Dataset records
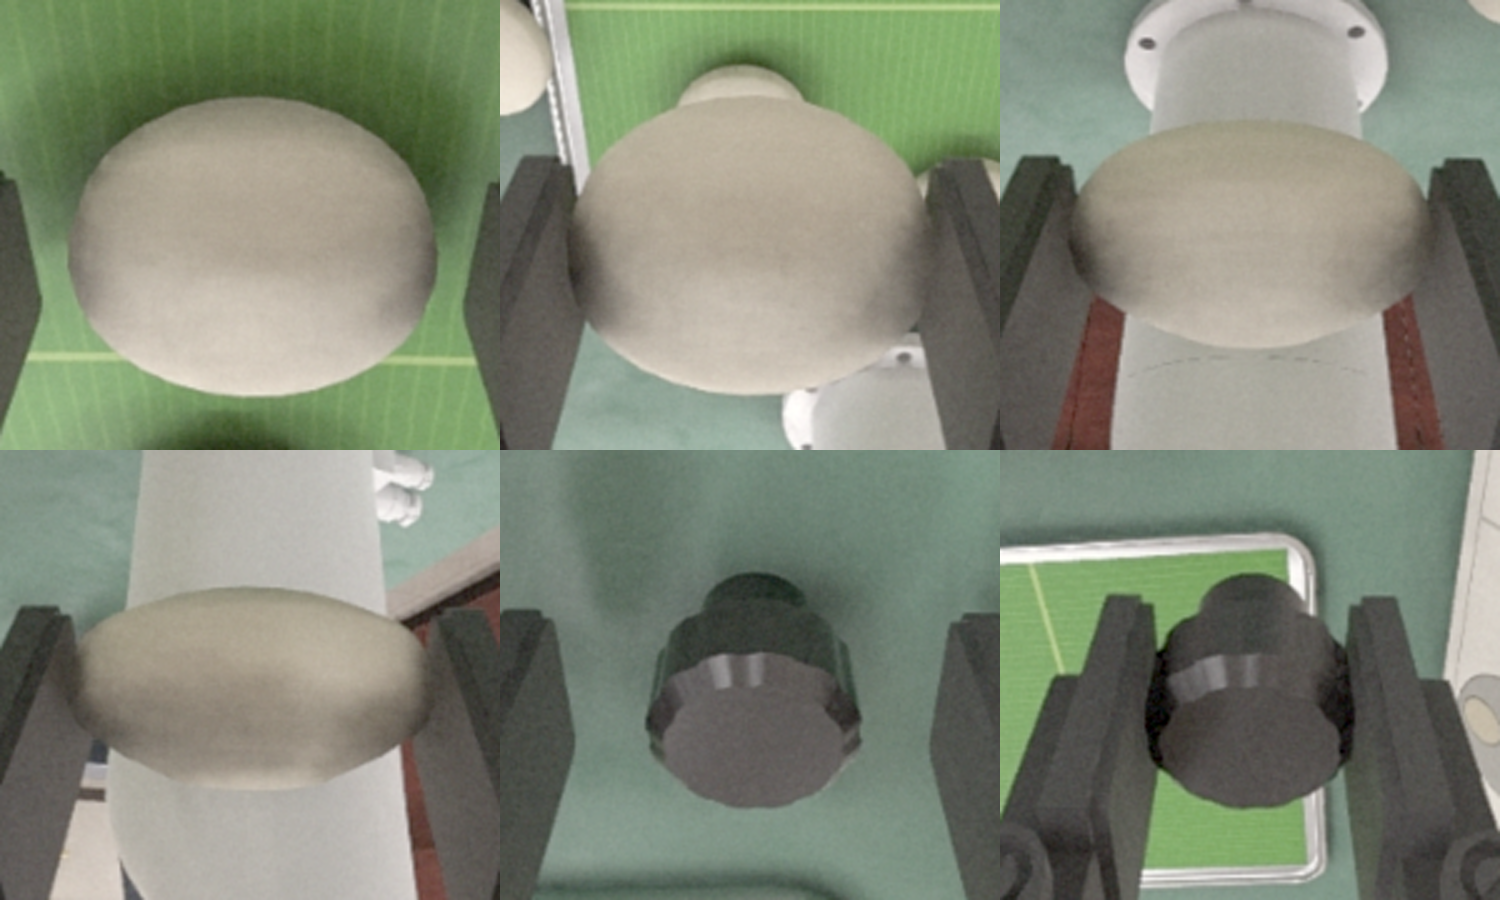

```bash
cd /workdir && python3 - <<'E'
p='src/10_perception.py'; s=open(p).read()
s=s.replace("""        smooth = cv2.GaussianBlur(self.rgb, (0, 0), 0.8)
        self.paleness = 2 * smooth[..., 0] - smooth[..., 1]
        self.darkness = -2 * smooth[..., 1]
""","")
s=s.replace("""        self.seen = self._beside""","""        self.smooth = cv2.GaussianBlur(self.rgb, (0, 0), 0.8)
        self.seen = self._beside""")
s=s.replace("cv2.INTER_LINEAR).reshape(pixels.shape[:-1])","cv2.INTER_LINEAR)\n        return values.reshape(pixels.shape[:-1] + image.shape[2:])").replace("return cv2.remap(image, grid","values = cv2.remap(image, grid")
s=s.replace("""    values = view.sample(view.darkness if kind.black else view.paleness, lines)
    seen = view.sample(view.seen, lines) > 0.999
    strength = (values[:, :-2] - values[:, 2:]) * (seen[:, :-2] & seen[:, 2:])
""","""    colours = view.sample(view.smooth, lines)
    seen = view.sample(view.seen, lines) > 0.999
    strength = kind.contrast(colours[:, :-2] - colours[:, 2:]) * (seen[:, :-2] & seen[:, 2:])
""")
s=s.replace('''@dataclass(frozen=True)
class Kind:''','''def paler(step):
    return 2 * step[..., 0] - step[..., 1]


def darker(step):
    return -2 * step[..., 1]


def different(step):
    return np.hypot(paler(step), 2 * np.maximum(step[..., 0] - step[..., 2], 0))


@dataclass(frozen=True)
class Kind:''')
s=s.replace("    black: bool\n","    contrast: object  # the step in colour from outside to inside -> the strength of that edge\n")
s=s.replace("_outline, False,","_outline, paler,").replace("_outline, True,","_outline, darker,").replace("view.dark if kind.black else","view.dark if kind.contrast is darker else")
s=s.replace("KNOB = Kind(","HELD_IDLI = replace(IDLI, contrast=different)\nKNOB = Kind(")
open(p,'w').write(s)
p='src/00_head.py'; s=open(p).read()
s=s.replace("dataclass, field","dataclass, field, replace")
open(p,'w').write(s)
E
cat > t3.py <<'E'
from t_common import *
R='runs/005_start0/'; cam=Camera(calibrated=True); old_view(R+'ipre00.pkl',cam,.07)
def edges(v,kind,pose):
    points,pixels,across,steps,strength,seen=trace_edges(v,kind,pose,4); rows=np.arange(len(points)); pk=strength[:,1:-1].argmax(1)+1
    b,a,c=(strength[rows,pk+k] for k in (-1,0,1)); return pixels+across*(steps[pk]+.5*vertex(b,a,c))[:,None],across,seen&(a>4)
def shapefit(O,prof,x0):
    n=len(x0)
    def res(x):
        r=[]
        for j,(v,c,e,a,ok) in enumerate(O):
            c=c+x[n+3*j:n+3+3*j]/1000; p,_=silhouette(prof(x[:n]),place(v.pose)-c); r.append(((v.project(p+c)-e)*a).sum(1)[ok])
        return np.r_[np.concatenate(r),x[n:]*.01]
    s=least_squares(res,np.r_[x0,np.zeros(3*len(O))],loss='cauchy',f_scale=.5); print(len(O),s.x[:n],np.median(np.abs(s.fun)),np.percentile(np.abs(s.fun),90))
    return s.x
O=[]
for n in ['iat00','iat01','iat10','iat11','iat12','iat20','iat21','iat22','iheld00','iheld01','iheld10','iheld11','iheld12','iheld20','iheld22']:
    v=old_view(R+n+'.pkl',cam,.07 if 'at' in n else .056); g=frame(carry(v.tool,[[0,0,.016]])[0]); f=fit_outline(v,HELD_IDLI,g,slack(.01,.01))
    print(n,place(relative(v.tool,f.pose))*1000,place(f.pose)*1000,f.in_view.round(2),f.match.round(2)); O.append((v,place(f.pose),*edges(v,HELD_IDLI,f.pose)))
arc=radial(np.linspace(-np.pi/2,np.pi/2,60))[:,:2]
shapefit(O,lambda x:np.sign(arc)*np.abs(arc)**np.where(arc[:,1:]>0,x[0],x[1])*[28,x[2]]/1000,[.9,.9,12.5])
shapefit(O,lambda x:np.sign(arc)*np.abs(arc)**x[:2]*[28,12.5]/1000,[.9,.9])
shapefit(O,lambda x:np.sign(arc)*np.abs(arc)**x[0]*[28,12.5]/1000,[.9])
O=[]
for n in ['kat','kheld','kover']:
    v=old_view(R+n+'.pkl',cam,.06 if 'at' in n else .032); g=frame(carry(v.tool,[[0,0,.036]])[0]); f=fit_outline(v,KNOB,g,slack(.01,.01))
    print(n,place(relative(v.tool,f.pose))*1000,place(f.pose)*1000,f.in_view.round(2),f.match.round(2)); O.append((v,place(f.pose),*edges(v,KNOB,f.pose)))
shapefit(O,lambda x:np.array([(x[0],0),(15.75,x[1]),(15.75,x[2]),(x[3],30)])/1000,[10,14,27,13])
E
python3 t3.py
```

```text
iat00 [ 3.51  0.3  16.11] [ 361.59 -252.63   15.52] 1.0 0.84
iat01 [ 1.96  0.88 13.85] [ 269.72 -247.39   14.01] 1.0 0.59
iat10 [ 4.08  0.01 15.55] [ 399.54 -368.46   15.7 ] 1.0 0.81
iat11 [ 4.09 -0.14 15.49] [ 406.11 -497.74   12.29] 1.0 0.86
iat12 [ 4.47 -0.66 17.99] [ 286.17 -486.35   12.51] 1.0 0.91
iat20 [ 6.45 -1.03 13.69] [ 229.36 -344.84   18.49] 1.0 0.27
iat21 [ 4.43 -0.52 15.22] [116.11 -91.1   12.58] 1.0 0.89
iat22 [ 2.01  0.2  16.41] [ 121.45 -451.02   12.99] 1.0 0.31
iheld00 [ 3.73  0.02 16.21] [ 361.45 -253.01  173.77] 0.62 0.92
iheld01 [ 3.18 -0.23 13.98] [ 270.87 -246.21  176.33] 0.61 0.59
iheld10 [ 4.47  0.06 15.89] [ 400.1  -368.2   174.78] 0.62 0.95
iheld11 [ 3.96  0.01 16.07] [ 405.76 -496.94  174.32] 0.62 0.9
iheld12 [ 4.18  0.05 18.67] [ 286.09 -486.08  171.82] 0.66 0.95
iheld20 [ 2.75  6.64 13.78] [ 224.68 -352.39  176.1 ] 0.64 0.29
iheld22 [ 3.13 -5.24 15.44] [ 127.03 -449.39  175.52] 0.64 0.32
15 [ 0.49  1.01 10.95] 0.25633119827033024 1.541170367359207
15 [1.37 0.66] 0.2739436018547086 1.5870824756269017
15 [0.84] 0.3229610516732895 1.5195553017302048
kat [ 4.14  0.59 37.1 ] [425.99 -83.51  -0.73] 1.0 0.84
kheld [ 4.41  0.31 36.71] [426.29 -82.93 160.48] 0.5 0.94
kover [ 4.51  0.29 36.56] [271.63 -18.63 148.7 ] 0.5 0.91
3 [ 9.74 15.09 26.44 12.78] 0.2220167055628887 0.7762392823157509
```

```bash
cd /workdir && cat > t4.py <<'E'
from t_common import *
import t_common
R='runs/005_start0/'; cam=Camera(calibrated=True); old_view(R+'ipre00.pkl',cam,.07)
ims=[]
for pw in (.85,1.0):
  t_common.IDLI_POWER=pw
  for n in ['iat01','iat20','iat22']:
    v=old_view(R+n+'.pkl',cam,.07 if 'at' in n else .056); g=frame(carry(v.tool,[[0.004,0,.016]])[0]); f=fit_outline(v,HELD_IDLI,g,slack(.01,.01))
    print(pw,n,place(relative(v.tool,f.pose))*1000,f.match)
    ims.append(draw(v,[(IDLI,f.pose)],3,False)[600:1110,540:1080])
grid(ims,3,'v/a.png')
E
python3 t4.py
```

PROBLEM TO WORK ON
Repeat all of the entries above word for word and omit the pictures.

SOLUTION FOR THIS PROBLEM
```bash
cd /workdir && python3 - <<'E'
p='src/10_perception.py'; s=open(p).read()
s=s.replace("""        smooth = cv2.GaussianBlur(self.rgb, (0, 0), 0.8)
        self.paleness = 2 * smooth[..., 0] - smooth[..., 1]
        self.darkness = -2 * smooth[..., 1]
""","")
s=s.replace("""        self.seen = self._beside""","""        self.smooth = cv2.GaussianBlur(self.rgb, (0, 0), 0.8)
        self.seen = self._beside""")
s=s.replace("cv2.INTER_LINEAR).reshape(pixels.shape[:-1])","cv2.INTER_LINEAR)\n        return values.reshape(pixels.shape[:-1] + image.shape[2:])").replace("return cv2.remap(image, grid","values = cv2.remap(image, grid")
s=s.replace("""    values = view.sample(view.darkness if kind.black else view.paleness, lines)
    seen = view.sample(view.seen, lines) > 0.999
    strength = (values[:, :-2] - values[:, 2:]) * (seen[:, :-2] & seen[:, 2:])
""","""    colours = view.sample(view.smooth, lines)
    seen = view.sample(view.seen, lines) > 0.999
    strength = kind.contrast(colours[:, :-2] - colours[:, 2:]) * (seen[:, :-2] & seen[:, 2:])
""")
s=s.replace('''@dataclass(frozen=True)
class Kind:''','''def paler(step):
    return 2 * step[..., 0] - step[..., 1]


def darker(step):
    return -2 * step[..., 1]


def different(step):
    return np.hypot(paler(step), 2 * np.maximum(step[..., 0] - step[..., 2], 0))


@dataclass(frozen=True)
class Kind:''')
s=s.replace("    black: bool\n","    contrast: object  # the step in colour from outside to inside -> the strength of that edge\n")
s=s.replace("_outline, False,","_outline, paler,").replace("_outline, True,","_outline, darker,").replace("view.dark if kind.black else","view.dark if kind.contrast is darker else")
s=s.replace("KNOB = Kind(","HELD_IDLI = replace(IDLI, contrast=different)\nKNOB = Kind(")
open(p,'w').write(s)
p='src/00_head.py'; s=open(p).read()
s=s.replace("dataclass, field","dataclass, field, replace")
open(p,'w').write(s)
E
cat > t3.py <<'E'
from t_common import *
R='runs/005_start0/'; cam=Camera(calibrated=True); old_view(R+'ipre00.pkl',cam,.07)
def edges(v,kind,pose):
    points,pixels,across,steps,strength,seen=trace_edges(v,kind,pose,4); rows=np.arange(len(points)); pk=strength[:,1:-1].argmax(1)+1
    b,a,c=(strength[rows,pk+k] for k in (-1,0,1)); return pixels+across*(steps[pk]+.5*vertex(b,a,c))[:,None],across,seen&(a>4)
def shapefit(O,prof,x0):
    n=len(x0)
    def res(x):
        r=[]
        for j,(v,c,e,a,ok) in enumerate(O):
            c=c+x[n+3*j:n+3+3*j]/1000; p,_=silhouette(prof(x[:n]),place(v.pose)-c); r.append(((v.project(p+c)-e)*a).sum(1)[ok])
        return np.r_[np.concatenate(r),x[n:]*.01]
    s=least_squares(res,np.r_[x0,np.zeros(3*len(O))],loss='cauchy',f_scale=.5); print(len(O),s.x[:n],np.median(np.abs(s.fun)),np.percentile(np.abs(s.fun),90))
    return s.x
O=[]
for n in ['iat00','iat01','iat10','iat11','iat12','iat20','iat21','iat22','iheld00','iheld01','iheld10','iheld11','iheld12','iheld20','iheld22']:
    v=old_view(R+n+'.pkl',cam,.07 if 'at' in n else .056); g=frame(carry(v.tool,[[0,0,.016]])[0]); f=fit_outline(v,HELD_IDLI,g,slack(.01,.01))
    print(n,place(relative(v.tool,f.pose))*1000,place(f.pose)*1000,f.in_view.round(2),f.match.round(2)); O.append((v,place(f.pose),*edges(v,HELD_IDLI,f.pose)))
arc=radial(np.linspace(-np.pi/2,np.pi/2,60))[:,:2]
shapefit(O,lambda x:np.sign(arc)*np.abs(arc)**np.where(arc[:,1:]>0,x[0],x[1])*[28,x[2]]/1000,[.9,.9,12.5])
shapefit(O,lambda x:np.sign(arc)*np.abs(arc)**x[:2]*[28,12.5]/1000,[.9,.9])
shapefit(O,lambda x:np.sign(arc)*np.abs(arc)**x[0]*[28,12.5]/1000,[.9])
O=[]
for n in ['kat','kheld','kover']:
    v=old_view(R+n+'.pkl',cam,.06 if 'at' in n else .032); g=frame(carry(v.tool,[[0,0,.036]])[0]); f=fit_outline(v,KNOB,g,slack(.01,.01))
    print(n,place(relative(v.tool,f.pose))*1000,place(f.pose)*1000,f.in_view.round(2),f.match.round(2)); O.append((v,place(f.pose),*edges(v,KNOB,f.pose)))
shapefit(O,lambda x:np.array([(x[0],0),(15.75,x[1]),(15.75,x[2]),(x[3],30)])/1000,[10,14,27,13])
E
python3 t3.py
```

```text
iat00 [ 3.51  0.3  16.11] [ 361.59 -252.63   15.52] 1.0 0.84
iat01 [ 1.96  0.88 13.85] [ 269.72 -247.39   14.01] 1.0 0.59
iat10 [ 4.08  0.01 15.55] [ 399.54 -368.46   15.7 ] 1.0 0.81
iat11 [ 4.09 -0.14 15.49] [ 406.11 -497.74   12.29] 1.0 0.86
iat12 [ 4.47 -0.66 17.99] [ 286.17 -486.35   12.51] 1.0 0.91
iat20 [ 6.45 -1.03 13.69] [ 229.36 -344.84   18.49] 1.0 0.27
iat21 [ 4.43 -0.52 15.22] [116.11 -91.1   12.58] 1.0 0.89
iat22 [ 2.01  0.2  16.41] [ 121.45 -451.02   12.99] 1.0 0.31
iheld00 [ 3.73  0.02 16.21] [ 361.45 -253.01  173.77] 0.62 0.92
iheld01 [ 3.18 -0.23 13.98] [ 270.87 -246.21  176.33] 0.61 0.59
iheld10 [ 4.47  0.06 15.89] [ 400.1  -368.2   174.78] 0.62 0.95
iheld11 [ 3.96  0.01 16.07] [ 405.76 -496.94  174.32] 0.62 0.9
iheld12 [ 4.18  0.05 18.67] [ 286.09 -486.08  171.82] 0.66 0.95
iheld20 [ 2.75  6.64 13.78] [ 224.68 -352.39  176.1 ] 0.64 0.29
iheld22 [ 3.13 -5.24 15.44] [ 127.03 -449.39  175.52] 0.64 0.32
15 [ 0.49  1.01 10.95] 0.25633119827033024 1.541170367359207
15 [1.37 0.66] 0.2739436018547086 1.5870824756269017
15 [0.84] 0.3229610516732895 1.5195553017302048
kat [ 4.14  0.59 37.1 ] [425.99 -83.51  -0.73] 1.0 0.84
kheld [ 4.41  0.31 36.71] [426.29 -82.93 160.48] 0.5 0.94
kover [ 4.51  0.29 36.56] [271.63 -18.63 148.7 ] 0.5 0.91
3 [ 9.74 15.09 26.44 12.78] 0.2220167055628887 0.7762392823157509
```

```bash
cd /workdir && cat > t4.py <<'E'
from t_common import *
import t_common
R='runs/005_start0/'; cam=Camera(calibrated=True); old_view(R+'ipre00.pkl',cam,.07)
ims=[]
for pw in (.85,1.0):
  t_common.IDLI_POWER=pw
  for n in ['iat01','iat20','iat22']:
    v=old_view(R+n+'.pkl',cam,.07 if 'at' in n else .056); g=frame(carry(v.tool,[[0.004,0,.016]])[0]); f=fit_outline(v,HELD_IDLI,g,slack(.01,.01))
    print(pw,n,place(relative(v.tool,f.pose))*1000,f.match)
    ims.append(draw(v,[(IDLI,f.pose)],3,False)[600:1110,540:1080])
grid(ims,3,'v/a.png')
E
python3 t4.py
```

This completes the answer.